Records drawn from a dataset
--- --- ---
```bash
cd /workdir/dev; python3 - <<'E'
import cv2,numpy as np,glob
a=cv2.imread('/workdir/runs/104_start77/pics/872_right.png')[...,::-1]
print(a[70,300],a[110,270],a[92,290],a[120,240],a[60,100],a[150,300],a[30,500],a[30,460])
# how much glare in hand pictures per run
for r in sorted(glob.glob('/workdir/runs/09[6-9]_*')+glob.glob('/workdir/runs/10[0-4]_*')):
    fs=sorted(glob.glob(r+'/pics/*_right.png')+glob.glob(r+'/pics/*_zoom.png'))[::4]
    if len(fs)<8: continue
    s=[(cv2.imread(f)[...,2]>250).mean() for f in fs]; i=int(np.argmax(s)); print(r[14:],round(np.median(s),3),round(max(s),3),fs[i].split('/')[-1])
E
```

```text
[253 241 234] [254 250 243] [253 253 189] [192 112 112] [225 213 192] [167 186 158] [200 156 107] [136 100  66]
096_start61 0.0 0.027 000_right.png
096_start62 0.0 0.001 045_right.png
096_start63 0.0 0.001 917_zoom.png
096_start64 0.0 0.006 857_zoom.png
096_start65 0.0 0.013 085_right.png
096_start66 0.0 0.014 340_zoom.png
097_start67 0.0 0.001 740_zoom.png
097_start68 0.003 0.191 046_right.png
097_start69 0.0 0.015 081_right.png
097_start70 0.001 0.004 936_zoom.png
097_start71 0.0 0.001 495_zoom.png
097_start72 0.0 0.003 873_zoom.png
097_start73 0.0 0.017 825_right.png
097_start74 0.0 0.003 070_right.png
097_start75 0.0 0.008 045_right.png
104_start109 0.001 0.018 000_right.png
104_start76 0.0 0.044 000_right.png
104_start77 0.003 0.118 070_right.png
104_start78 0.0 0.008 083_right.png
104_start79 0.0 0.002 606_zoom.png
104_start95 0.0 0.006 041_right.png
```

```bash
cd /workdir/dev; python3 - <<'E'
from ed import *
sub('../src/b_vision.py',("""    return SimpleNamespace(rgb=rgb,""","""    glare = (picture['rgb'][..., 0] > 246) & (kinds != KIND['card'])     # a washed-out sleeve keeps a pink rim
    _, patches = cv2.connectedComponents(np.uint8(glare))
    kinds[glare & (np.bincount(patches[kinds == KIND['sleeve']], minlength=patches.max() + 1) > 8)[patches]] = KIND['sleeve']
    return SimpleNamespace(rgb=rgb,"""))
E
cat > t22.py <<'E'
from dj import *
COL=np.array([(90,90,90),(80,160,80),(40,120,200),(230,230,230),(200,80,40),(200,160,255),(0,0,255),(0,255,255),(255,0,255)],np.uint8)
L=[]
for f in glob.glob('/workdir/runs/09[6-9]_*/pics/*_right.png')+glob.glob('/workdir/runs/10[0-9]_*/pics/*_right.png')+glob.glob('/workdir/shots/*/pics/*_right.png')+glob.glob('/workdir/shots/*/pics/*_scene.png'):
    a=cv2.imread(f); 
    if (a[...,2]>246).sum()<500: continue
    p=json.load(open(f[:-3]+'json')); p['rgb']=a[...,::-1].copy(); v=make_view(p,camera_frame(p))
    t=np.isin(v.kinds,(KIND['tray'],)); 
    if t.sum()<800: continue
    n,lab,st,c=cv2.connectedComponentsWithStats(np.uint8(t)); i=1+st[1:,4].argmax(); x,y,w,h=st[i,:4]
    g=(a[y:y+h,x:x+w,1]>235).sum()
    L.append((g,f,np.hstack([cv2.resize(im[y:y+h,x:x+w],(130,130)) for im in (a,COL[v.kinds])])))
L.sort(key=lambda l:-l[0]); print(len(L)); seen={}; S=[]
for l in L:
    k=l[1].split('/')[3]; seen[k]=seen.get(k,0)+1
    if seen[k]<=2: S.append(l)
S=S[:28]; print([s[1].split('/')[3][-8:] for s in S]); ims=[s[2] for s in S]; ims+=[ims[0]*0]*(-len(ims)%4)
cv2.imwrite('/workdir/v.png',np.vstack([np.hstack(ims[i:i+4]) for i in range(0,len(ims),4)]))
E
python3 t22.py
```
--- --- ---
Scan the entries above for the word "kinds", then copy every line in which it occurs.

sub('../src/b_vision.py',("""    return SimpleNamespace(rgb=rgb,""","""    glare = (picture['rgb'][..., 0] > 246) & (kinds != KIND['card'])     # a washed-out sleeve keeps a pink rim
    kinds[glare & (np.bincount(patches[kinds == KIND['sleeve']], minlength=patches.max() + 1) > 8)[patches]] = KIND['sleeve']
    t=np.isin(v.kinds,(KIND['tray'],)); 
    L.append((g,f,np.hstack([cv2.resize(im[y:y+h,x:x+w],(130,130)) for im in (a,COL[v.kinds])])))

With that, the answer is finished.